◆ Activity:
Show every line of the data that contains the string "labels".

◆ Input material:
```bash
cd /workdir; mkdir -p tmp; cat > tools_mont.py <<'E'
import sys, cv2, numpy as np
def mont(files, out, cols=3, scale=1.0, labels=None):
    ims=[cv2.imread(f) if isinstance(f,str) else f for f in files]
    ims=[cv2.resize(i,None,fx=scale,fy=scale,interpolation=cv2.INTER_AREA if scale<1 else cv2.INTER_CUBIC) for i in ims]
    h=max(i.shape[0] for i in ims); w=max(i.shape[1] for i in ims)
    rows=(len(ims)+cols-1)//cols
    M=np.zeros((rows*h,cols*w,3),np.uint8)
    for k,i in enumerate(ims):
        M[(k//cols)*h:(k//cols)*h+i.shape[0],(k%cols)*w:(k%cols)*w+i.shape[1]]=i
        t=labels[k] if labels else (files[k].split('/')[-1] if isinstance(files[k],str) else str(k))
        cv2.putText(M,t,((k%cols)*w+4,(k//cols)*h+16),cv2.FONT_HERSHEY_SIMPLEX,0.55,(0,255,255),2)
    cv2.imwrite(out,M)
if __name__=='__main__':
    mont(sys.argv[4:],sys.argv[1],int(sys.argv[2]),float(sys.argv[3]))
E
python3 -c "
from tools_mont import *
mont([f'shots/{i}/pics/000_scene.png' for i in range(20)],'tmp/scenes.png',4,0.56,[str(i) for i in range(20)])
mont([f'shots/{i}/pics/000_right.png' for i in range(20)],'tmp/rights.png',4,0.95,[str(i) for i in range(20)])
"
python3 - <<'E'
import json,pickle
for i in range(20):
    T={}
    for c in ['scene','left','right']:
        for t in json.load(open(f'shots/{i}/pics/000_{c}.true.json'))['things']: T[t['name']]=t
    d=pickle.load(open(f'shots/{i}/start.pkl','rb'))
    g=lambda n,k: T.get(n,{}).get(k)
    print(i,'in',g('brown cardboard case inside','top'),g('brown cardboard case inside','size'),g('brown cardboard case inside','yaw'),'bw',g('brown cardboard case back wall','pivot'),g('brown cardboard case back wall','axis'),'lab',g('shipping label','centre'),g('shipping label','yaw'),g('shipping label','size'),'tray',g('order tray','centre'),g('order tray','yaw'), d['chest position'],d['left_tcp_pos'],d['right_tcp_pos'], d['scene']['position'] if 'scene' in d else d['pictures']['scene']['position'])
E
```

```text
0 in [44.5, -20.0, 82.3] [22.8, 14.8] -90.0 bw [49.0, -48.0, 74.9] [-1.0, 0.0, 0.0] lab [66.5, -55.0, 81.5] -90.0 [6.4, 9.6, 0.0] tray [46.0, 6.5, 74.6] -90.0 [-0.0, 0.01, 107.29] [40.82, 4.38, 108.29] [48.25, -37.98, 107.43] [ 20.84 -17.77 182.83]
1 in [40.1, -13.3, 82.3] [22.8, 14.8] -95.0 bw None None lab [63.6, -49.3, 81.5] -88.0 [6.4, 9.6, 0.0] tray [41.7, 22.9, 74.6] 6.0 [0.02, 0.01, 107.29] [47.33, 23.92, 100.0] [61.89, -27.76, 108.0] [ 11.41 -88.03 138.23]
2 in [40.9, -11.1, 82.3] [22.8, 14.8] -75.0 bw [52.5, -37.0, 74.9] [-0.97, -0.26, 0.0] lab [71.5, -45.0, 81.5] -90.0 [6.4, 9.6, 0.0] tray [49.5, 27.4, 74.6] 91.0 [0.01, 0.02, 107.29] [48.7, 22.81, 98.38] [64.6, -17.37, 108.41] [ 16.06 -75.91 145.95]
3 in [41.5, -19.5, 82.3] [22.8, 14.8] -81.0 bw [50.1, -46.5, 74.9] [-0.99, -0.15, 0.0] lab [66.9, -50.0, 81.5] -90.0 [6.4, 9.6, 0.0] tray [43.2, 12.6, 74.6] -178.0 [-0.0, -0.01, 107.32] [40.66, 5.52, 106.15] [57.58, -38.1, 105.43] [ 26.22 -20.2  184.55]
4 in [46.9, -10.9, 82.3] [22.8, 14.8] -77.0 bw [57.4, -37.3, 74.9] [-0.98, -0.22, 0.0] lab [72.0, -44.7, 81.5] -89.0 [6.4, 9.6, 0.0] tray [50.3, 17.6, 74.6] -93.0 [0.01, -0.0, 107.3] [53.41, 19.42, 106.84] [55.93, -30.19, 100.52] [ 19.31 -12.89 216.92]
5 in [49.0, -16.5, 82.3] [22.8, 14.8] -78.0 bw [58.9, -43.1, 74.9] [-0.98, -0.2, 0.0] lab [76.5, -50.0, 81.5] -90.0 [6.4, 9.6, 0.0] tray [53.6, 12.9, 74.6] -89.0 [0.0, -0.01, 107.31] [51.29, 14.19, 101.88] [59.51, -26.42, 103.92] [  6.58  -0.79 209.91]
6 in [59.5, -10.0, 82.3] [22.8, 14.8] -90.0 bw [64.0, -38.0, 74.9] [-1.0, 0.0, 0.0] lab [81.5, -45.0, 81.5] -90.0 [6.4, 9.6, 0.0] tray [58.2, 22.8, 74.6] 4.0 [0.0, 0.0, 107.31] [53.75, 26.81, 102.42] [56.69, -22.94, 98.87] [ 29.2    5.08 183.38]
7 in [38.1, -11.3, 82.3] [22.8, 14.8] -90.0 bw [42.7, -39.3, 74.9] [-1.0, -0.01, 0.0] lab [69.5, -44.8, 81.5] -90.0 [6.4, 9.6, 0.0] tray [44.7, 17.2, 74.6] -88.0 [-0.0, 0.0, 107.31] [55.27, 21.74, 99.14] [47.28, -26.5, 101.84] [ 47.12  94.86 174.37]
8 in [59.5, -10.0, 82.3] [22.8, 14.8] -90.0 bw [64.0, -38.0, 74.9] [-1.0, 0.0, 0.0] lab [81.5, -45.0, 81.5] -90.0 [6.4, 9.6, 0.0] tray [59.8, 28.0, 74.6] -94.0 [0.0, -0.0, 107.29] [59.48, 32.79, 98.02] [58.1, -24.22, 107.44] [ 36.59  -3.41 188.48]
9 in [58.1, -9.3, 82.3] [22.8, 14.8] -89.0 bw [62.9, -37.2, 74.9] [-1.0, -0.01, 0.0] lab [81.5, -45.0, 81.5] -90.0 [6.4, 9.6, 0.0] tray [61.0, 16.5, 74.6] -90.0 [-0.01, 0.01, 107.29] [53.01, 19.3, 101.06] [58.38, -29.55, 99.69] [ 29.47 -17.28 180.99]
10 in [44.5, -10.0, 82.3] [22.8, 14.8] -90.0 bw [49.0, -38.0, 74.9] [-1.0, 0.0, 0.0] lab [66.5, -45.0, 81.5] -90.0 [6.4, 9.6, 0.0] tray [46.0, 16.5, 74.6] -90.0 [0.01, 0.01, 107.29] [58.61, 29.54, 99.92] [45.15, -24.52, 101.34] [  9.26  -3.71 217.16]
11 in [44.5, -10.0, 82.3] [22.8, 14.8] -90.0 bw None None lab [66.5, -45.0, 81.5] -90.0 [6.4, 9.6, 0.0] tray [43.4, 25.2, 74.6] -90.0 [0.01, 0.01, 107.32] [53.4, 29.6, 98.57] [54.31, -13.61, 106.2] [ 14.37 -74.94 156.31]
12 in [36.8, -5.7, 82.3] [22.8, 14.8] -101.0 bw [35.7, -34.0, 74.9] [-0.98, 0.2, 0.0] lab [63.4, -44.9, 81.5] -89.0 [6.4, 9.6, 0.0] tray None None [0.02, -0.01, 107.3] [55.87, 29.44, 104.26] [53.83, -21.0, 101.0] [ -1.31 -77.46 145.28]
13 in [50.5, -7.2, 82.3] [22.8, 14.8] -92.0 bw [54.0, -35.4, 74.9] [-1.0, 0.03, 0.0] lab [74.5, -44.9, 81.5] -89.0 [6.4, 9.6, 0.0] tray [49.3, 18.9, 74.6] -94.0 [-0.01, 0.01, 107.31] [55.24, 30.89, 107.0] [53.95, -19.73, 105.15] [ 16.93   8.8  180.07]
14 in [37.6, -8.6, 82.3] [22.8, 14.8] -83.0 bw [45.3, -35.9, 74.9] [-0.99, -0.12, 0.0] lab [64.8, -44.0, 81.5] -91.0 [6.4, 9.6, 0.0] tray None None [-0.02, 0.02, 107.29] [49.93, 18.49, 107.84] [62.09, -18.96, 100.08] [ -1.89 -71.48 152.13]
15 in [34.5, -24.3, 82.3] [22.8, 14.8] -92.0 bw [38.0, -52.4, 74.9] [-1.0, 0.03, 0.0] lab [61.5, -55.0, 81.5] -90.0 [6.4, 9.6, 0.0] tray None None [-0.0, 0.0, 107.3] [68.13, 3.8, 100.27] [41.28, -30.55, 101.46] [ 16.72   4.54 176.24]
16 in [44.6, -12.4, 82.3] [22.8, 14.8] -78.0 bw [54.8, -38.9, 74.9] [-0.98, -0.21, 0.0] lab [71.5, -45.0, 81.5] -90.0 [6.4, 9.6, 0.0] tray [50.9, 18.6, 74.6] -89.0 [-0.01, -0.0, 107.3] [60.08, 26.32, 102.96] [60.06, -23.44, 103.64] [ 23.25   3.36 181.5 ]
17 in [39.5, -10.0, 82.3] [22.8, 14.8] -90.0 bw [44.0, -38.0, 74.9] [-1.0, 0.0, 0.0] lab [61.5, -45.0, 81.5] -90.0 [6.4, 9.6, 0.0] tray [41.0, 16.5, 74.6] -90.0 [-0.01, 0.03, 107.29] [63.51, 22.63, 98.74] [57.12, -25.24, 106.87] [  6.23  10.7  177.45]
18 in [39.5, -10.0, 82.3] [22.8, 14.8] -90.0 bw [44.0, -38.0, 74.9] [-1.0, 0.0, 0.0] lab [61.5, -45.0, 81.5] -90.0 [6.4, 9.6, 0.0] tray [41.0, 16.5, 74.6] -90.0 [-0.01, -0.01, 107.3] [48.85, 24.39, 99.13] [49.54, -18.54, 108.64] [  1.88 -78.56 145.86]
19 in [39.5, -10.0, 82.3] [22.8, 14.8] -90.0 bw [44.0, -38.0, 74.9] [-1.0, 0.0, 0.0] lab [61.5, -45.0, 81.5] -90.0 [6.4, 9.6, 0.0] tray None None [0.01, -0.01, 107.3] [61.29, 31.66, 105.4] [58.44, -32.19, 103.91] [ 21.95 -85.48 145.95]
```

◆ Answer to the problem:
def mont(files, out, cols=3, scale=1.0, labels=None):
        t=labels[k] if labels else (files[k].split('/')[-1] if isinstance(files[k],str) else str(k))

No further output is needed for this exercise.